Raeto Raffainer war Direktor der Eishockey-Nationalteams, als er Sportchef in Davos wurde. Ein Gespräch über die beiden Jobs – und ein surreales Erlebnis in Kopenhagen.

Die letzte Amtshandlung als Nationalteam-Direktor: Der heutige HCD-Sportchef Raeto Raffainer (links, beobachtet von Nationaltrainer Patrick Fischer) an der WM 2019 in Kosice.

Die letzte Amtshandlung als Nationalteam-Direktor: Der heutige HCD-Sportchef Raeto Raffainer (links, beobachtet von Nationaltrainer Patrick Fischer) an der WM 2019 in Kosice.
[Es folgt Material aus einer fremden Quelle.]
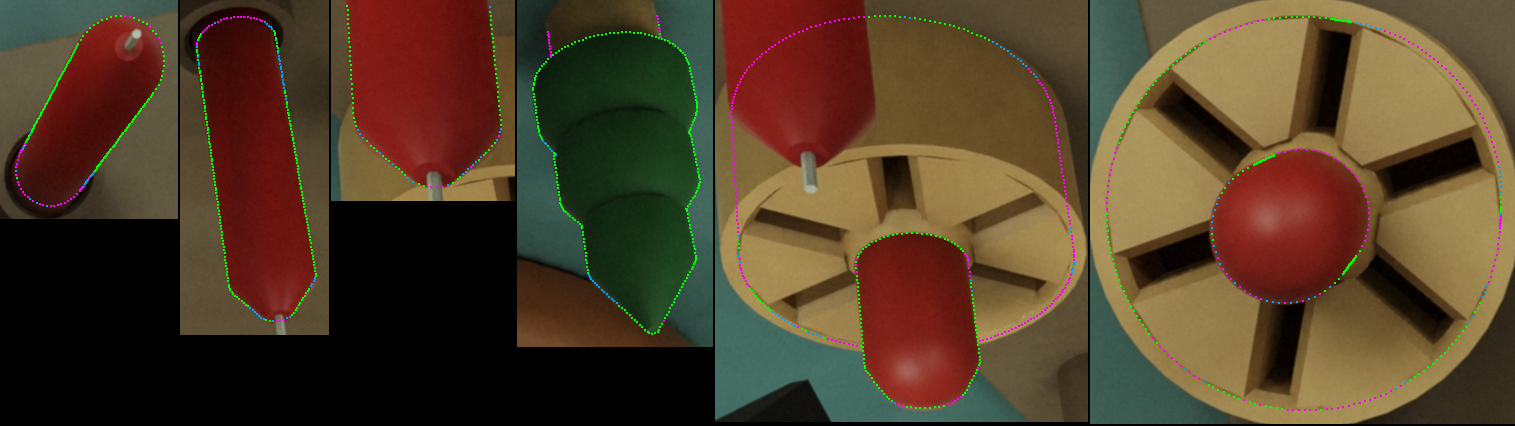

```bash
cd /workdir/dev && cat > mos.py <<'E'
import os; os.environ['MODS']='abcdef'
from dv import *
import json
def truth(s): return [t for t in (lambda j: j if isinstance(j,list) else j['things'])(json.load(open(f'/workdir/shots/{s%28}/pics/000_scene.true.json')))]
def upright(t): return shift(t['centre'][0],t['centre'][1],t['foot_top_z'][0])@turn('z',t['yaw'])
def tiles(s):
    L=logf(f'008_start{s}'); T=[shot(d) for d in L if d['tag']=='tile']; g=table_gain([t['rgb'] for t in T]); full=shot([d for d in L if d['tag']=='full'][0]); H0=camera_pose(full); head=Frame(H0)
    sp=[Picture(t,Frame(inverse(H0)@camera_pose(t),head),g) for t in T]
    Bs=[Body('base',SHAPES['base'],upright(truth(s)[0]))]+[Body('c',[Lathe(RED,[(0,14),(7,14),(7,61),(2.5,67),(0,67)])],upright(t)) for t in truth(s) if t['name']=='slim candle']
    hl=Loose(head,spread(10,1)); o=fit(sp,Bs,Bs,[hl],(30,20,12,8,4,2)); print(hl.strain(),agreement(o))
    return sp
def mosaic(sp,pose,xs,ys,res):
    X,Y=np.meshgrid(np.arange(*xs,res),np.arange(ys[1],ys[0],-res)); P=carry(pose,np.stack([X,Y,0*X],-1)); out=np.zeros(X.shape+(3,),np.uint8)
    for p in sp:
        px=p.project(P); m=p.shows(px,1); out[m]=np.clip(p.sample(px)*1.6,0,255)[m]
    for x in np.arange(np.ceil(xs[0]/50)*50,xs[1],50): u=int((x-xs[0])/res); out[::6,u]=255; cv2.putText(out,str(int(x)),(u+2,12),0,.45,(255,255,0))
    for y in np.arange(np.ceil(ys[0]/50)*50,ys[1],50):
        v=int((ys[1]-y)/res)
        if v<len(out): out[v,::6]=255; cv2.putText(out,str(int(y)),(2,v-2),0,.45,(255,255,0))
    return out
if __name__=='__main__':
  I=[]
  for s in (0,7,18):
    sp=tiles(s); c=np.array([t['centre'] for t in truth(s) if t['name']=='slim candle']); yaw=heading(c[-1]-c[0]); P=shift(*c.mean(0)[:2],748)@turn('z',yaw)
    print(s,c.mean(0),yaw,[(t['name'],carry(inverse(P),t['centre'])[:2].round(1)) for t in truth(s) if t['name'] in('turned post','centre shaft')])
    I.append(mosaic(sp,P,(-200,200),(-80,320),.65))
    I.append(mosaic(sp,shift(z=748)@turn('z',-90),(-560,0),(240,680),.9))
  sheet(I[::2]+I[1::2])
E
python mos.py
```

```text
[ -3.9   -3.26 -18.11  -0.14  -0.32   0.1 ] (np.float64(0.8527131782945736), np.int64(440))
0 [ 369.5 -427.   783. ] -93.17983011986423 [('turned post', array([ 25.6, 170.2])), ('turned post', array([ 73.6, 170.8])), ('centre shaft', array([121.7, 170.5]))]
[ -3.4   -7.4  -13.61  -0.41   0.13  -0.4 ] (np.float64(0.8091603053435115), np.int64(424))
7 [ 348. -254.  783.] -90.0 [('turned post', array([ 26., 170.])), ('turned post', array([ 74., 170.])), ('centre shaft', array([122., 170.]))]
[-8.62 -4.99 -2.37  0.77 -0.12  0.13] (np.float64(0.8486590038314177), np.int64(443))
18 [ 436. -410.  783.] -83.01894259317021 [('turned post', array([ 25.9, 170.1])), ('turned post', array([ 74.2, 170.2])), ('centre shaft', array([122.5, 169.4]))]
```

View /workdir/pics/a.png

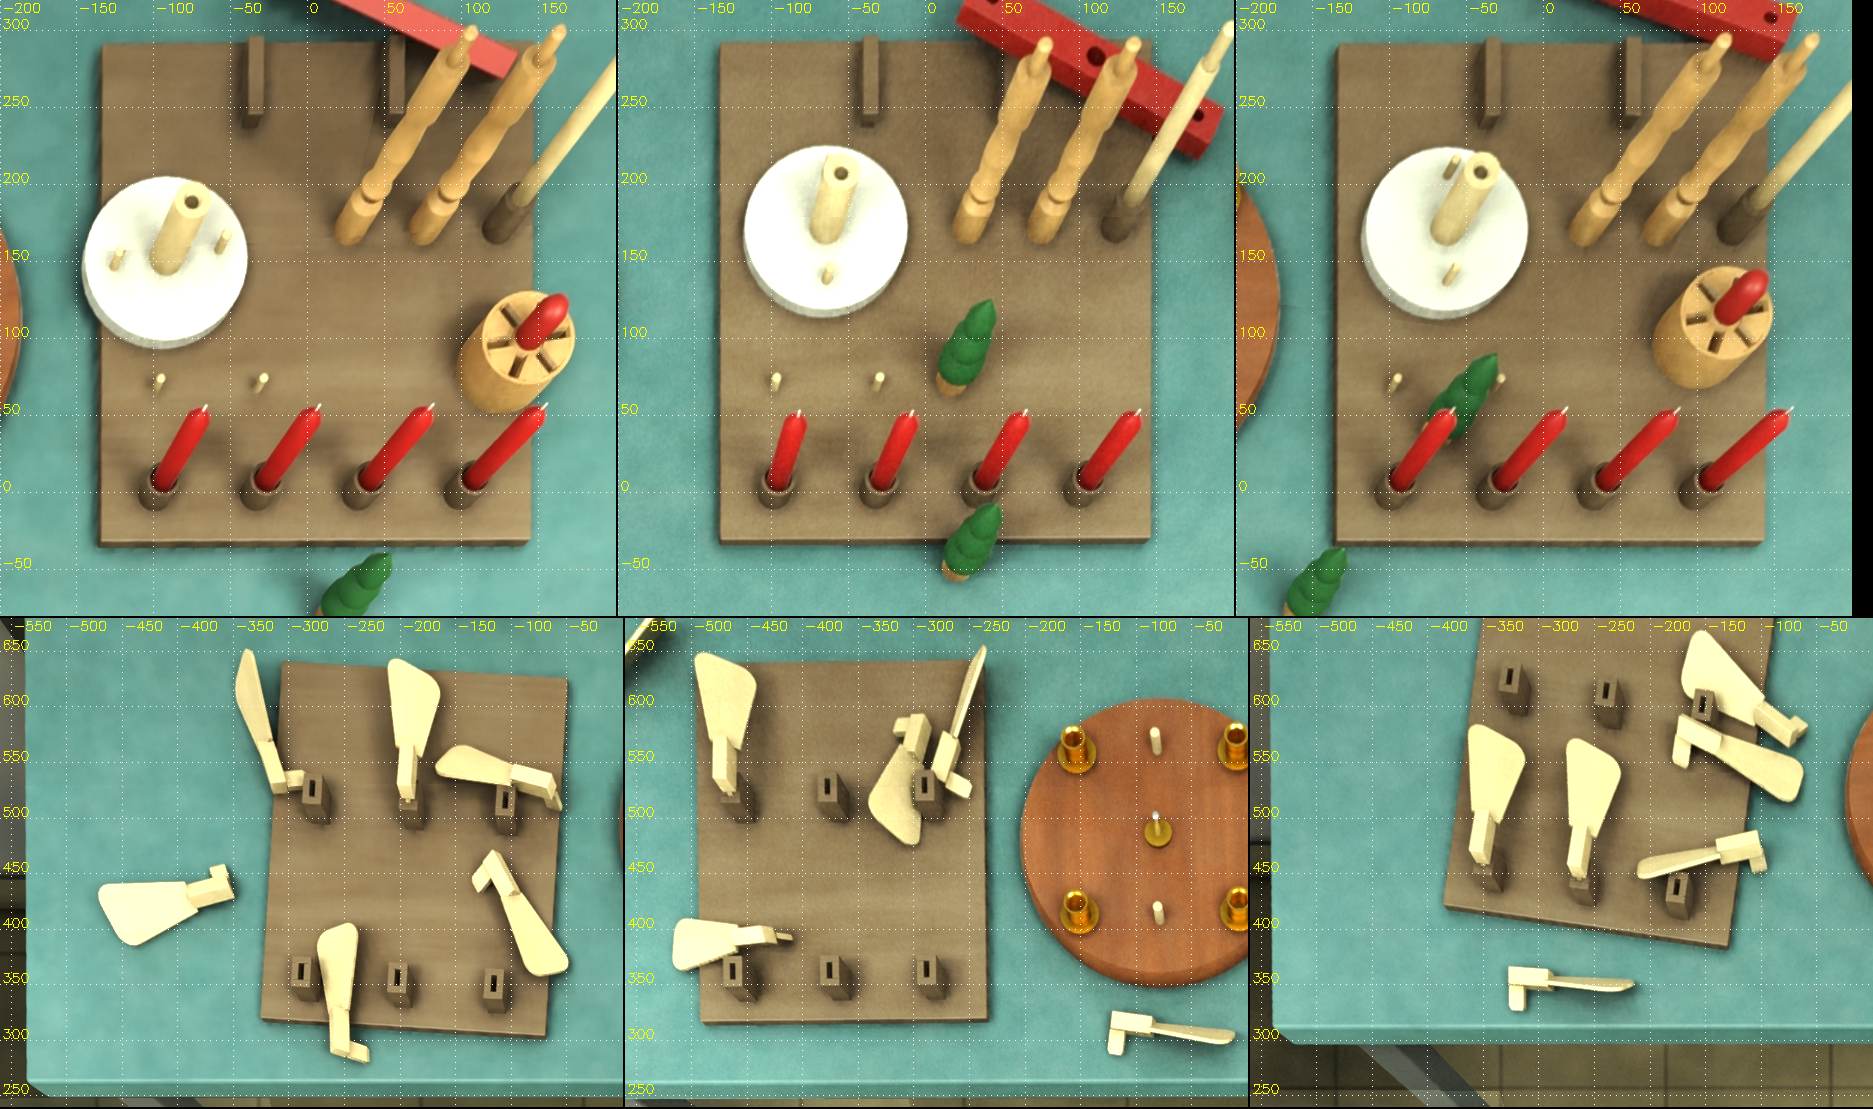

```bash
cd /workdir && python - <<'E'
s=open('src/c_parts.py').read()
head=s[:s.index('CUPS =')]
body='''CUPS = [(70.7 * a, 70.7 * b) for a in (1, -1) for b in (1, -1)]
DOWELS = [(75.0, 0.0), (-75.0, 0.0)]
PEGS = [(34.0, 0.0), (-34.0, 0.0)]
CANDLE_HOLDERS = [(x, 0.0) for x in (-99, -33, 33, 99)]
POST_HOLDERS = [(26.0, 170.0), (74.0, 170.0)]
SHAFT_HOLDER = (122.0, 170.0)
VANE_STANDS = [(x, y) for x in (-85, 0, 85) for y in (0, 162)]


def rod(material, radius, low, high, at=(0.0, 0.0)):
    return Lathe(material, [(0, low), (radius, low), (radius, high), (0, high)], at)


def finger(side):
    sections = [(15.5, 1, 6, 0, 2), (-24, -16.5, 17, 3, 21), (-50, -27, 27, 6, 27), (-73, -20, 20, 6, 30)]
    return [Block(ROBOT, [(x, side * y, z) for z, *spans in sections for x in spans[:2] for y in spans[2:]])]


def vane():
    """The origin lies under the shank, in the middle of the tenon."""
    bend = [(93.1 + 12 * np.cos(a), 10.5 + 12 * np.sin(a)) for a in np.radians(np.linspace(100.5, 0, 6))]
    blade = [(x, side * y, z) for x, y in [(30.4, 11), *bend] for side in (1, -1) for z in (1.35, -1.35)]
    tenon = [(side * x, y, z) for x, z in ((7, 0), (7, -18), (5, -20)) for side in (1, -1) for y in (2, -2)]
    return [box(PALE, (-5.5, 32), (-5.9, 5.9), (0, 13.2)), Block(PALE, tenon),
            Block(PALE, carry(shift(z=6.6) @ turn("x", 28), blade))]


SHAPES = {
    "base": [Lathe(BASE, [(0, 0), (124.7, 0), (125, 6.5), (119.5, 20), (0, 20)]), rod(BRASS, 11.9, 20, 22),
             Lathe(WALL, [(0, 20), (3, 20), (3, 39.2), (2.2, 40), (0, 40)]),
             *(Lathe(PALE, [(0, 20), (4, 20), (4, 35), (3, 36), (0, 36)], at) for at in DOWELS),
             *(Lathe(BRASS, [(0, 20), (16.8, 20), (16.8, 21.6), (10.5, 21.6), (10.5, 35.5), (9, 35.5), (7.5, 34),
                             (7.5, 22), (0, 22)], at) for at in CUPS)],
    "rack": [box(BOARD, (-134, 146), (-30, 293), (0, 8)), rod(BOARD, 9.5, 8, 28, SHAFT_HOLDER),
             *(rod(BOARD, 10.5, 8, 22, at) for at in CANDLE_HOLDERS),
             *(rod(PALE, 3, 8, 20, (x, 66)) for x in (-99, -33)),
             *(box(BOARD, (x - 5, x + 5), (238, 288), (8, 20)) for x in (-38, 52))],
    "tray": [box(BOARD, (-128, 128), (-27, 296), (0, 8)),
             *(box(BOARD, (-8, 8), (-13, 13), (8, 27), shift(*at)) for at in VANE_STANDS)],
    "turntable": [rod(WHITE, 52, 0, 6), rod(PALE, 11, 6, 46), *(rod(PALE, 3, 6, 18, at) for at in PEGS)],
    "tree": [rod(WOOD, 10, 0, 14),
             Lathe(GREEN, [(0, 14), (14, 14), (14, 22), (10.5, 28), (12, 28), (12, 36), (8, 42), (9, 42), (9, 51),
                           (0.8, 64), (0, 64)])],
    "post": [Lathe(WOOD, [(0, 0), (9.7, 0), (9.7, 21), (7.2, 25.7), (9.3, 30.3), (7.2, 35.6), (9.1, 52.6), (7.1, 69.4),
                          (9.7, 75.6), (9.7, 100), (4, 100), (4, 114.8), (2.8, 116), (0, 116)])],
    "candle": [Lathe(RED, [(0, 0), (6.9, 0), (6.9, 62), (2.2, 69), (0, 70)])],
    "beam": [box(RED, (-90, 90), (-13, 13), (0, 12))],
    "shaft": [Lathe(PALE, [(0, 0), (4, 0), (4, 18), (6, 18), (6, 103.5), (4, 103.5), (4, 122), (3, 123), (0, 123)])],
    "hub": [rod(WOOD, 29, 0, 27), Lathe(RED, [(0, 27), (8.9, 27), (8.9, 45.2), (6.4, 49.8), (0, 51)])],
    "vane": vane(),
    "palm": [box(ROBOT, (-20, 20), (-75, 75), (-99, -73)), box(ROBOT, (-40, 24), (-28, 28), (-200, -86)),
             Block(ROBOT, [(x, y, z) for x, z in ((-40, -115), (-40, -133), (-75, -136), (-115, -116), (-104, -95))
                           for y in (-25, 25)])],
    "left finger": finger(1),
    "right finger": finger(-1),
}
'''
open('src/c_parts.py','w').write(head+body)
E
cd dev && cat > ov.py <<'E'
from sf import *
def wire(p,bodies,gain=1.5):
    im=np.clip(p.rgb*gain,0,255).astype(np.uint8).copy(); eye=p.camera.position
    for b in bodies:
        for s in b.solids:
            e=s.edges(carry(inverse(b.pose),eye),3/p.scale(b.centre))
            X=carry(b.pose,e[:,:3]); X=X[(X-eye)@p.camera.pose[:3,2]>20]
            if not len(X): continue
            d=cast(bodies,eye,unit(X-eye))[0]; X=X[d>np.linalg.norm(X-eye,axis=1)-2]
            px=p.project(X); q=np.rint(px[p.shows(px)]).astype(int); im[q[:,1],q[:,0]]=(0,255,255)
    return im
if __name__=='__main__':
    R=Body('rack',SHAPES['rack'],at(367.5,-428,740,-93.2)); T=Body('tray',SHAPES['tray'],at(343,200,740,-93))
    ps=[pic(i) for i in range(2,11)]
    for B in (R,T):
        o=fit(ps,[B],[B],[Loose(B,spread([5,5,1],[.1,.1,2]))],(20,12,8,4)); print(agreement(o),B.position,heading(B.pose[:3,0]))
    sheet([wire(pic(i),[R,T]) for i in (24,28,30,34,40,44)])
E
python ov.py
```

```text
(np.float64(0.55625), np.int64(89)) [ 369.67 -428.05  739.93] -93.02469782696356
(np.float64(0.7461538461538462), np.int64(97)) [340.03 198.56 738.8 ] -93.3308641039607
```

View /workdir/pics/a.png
(Bild: Keystone Melanie Duchene)

Kristian Kapp@K_Krisztian_

Die Wahl des Nationaltrainers hat Raeto Raffainer damals harsche Kritik eingetragen. Raffainer war viereinhalb Jahre im Verband als Direktor aller Schweizer Nationalmannschaften, als er Patrick Fischer portierte. 40-jährig und unerfahren war dieser damals. Aber der Engadiner Raffainer hatte eine gute Nase bewiesen: Denn die Wahl Fischers gipfelte 2018 in Kopenhagen in WM-Silber. Just vor der Heim-WM 2020 kündigte der einstige Stürmer (Davos, ZSC, Bern, Lakers, Ambri) seinen Verbandsjob, um die Herausforderung beim Traditionsclub Davos zu übernehmen. Seit dieser Saison ist der 38-Jährige aus La Punt-Chamues-ch dort Sportchef.